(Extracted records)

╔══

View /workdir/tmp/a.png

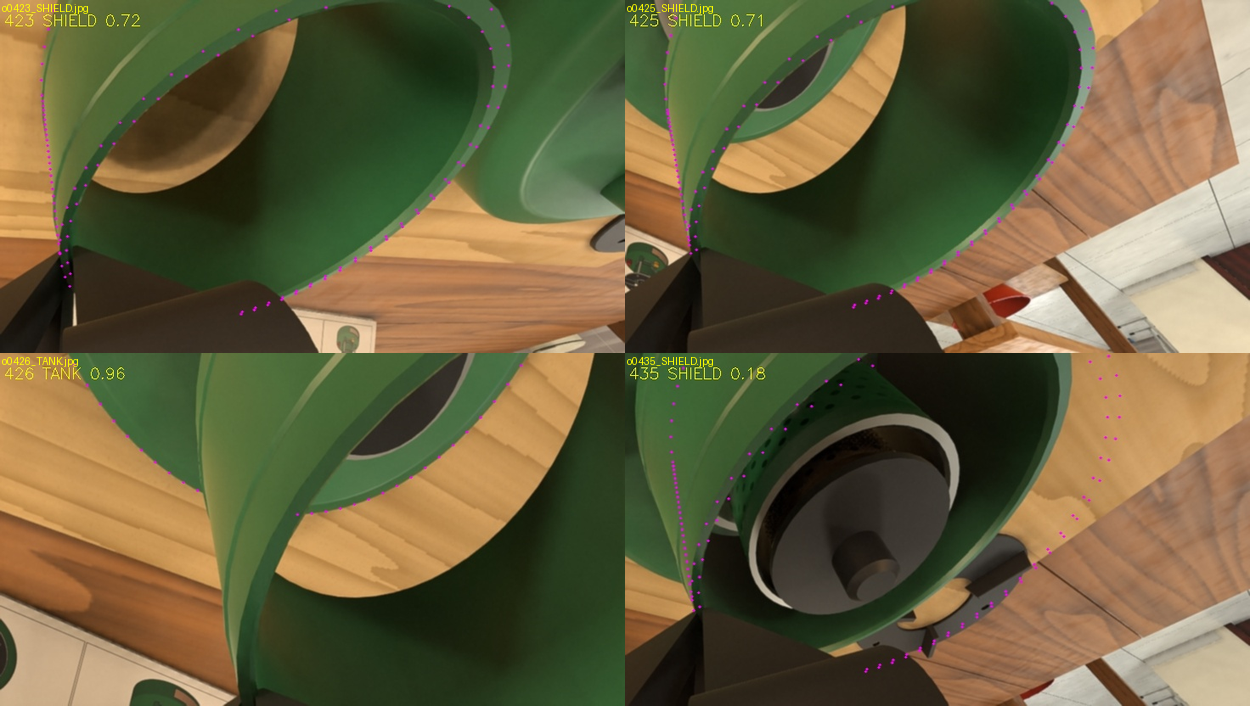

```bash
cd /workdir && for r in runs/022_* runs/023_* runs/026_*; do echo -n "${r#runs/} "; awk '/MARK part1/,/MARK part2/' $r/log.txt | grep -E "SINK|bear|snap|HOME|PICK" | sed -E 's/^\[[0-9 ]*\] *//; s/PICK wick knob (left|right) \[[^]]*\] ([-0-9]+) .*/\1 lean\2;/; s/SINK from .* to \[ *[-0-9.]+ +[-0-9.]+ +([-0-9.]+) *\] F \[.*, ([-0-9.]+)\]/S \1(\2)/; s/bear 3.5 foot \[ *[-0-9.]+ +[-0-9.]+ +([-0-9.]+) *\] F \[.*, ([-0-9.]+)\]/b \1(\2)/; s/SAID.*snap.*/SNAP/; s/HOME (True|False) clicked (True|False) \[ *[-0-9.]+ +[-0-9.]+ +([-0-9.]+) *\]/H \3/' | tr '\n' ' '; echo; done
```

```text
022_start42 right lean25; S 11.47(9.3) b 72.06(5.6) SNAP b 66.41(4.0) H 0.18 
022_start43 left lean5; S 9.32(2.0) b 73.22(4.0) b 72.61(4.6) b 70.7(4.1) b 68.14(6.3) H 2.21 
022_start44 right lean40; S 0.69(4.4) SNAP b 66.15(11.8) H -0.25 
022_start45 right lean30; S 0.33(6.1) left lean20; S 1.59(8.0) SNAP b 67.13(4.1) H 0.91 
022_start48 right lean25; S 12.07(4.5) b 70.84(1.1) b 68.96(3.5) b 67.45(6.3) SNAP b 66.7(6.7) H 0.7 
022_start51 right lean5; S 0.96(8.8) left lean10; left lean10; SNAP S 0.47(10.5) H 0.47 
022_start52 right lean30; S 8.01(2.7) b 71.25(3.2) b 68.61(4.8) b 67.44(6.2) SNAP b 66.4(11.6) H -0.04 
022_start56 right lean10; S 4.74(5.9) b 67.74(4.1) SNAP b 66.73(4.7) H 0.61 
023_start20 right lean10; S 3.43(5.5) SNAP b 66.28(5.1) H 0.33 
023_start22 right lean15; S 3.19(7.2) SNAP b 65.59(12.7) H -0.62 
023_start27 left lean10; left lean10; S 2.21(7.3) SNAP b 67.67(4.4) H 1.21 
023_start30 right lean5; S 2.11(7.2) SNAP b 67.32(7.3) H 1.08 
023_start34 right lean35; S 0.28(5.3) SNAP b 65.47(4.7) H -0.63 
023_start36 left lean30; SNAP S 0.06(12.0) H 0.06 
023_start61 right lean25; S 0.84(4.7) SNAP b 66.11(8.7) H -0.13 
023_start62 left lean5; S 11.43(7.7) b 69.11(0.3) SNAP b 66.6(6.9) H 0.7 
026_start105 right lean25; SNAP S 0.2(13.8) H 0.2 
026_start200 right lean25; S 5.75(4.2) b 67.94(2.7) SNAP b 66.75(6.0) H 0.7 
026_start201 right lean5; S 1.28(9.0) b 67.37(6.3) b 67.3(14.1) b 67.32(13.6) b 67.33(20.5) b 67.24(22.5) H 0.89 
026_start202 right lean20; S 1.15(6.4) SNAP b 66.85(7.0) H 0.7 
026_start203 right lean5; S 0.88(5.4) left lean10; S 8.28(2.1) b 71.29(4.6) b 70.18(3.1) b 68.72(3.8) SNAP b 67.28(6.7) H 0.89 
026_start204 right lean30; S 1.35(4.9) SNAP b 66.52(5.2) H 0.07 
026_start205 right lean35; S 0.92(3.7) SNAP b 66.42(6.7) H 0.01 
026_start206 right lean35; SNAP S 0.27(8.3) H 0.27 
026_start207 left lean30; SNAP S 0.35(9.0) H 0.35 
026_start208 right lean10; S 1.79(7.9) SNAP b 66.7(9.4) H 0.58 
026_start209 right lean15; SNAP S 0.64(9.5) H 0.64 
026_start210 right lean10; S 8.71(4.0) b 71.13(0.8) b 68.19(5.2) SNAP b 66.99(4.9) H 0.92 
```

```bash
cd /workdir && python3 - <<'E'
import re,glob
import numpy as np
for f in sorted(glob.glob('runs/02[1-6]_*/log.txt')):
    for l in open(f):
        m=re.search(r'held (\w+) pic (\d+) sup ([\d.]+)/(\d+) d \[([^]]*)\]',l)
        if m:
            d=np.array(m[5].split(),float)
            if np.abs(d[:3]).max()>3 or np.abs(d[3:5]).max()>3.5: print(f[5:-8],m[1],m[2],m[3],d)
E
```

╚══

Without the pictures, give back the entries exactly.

View /workdir/tmp/a.png


```bash
cd /workdir && for r in runs/022_* runs/023_* runs/026_*; do echo -n "${r#runs/} "; awk '/MARK part1/,/MARK part2/' $r/log.txt | grep -E "SINK|bear|snap|HOME|PICK" | sed -E 's/^\[[0-9 ]*\] *//; s/PICK wick knob (left|right) \[[^]]*\] ([-0-9]+) .*/\1 lean\2;/; s/SINK from .* to \[ *[-0-9.]+ +[-0-9.]+ +([-0-9.]+) *\] F \[.*, ([-0-9.]+)\]/S \1(\2)/; s/bear 3.5 foot \[ *[-0-9.]+ +[-0-9.]+ +([-0-9.]+) *\] F \[.*, ([-0-9.]+)\]/b \1(\2)/; s/SAID.*snap.*/SNAP/; s/HOME (True|False) clicked (True|False) \[ *[-0-9.]+ +[-0-9.]+ +([-0-9.]+) *\]/H \3/' | tr '\n' ' '; echo; done
```

```text
022_start42 right lean25; S 11.47(9.3) b 72.06(5.6) SNAP b 66.41(4.0) H 0.18 
022_start43 left lean5; S 9.32(2.0) b 73.22(4.0) b 72.61(4.6) b 70.7(4.1) b 68.14(6.3) H 2.21 
022_start44 right lean40; S 0.69(4.4) SNAP b 66.15(11.8) H -0.25 
022_start45 right lean30; S 0.33(6.1) left lean20; S 1.59(8.0) SNAP b 67.13(4.1) H 0.91 
022_start48 right lean25; S 12.07(4.5) b 70.84(1.1) b 68.96(3.5) b 67.45(6.3) SNAP b 66.7(6.7) H 0.7 
022_start51 right lean5; S 0.96(8.8) left lean10; left lean10; SNAP S 0.47(10.5) H 0.47 
022_start52 right lean30; S 8.01(2.7) b 71.25(3.2) b 68.61(4.8) b 67.44(6.2) SNAP b 66.4(11.6) H -0.04 
022_start56 right lean10; S 4.74(5.9) b 67.74(4.1) SNAP b 66.73(4.7) H 0.61 
023_start20 right lean10; S 3.43(5.5) SNAP b 66.28(5.1) H 0.33 
023_start22 right lean15; S 3.19(7.2) SNAP b 65.59(12.7) H -0.62 
023_start27 left lean10; left lean10; S 2.21(7.3) SNAP b 67.67(4.4) H 1.21 
023_start30 right lean5; S 2.11(7.2) SNAP b 67.32(7.3) H 1.08 
023_start34 right lean35; S 0.28(5.3) SNAP b 65.47(4.7) H -0.63 
023_start36 left lean30; SNAP S 0.06(12.0) H 0.06 
023_start61 right lean25; S 0.84(4.7) SNAP b 66.11(8.7) H -0.13 
023_start62 left lean5; S 11.43(7.7) b 69.11(0.3) SNAP b 66.6(6.9) H 0.7 
026_start105 right lean25; SNAP S 0.2(13.8) H 0.2 
026_start200 right lean25; S 5.75(4.2) b 67.94(2.7) SNAP b 66.75(6.0) H 0.7 
026_start201 right lean5; S 1.28(9.0) b 67.37(6.3) b 67.3(14.1) b 67.32(13.6) b 67.33(20.5) b 67.24(22.5) H 0.89 
026_start202 right lean20; S 1.15(6.4) SNAP b 66.85(7.0) H 0.7 
026_start203 right lean5; S 0.88(5.4) left lean10; S 8.28(2.1) b 71.29(4.6) b 70.18(3.1) b 68.72(3.8) SNAP b 67.28(6.7) H 0.89 
026_start204 right lean30; S 1.35(4.9) SNAP b 66.52(5.2) H 0.07 
026_start205 right lean35; S 0.92(3.7) SNAP b 66.42(6.7) H 0.01 
026_start206 right lean35; SNAP S 0.27(8.3) H 0.27 
026_start207 left lean30; SNAP S 0.35(9.0) H 0.35 
026_start208 right lean10; S 1.79(7.9) SNAP b 66.7(9.4) H 0.58 
026_start209 right lean15; SNAP S 0.64(9.5) H 0.64 
026_start210 right lean10; S 8.71(4.0) b 71.13(0.8) b 68.19(5.2) SNAP b 66.99(4.9) H 0.92 
```

```bash
cd /workdir && python3 - <<'E'
import re,glob
import numpy as np
for f in sorted(glob.glob('runs/02[1-6]_*/log.txt')):
    for l in open(f):
        m=re.search(r'held (\w+) pic (\d+) sup ([\d.]+)/(\d+) d \[([^]]*)\]',l)
        if m:
            d=np.array(m[5].split(),float)
            if np.abs(d[:3]).max()>3 or np.abs(d[3:5]).max()>3.5: print(f[5:-8],m[1],m[2],m[3],d)
E
```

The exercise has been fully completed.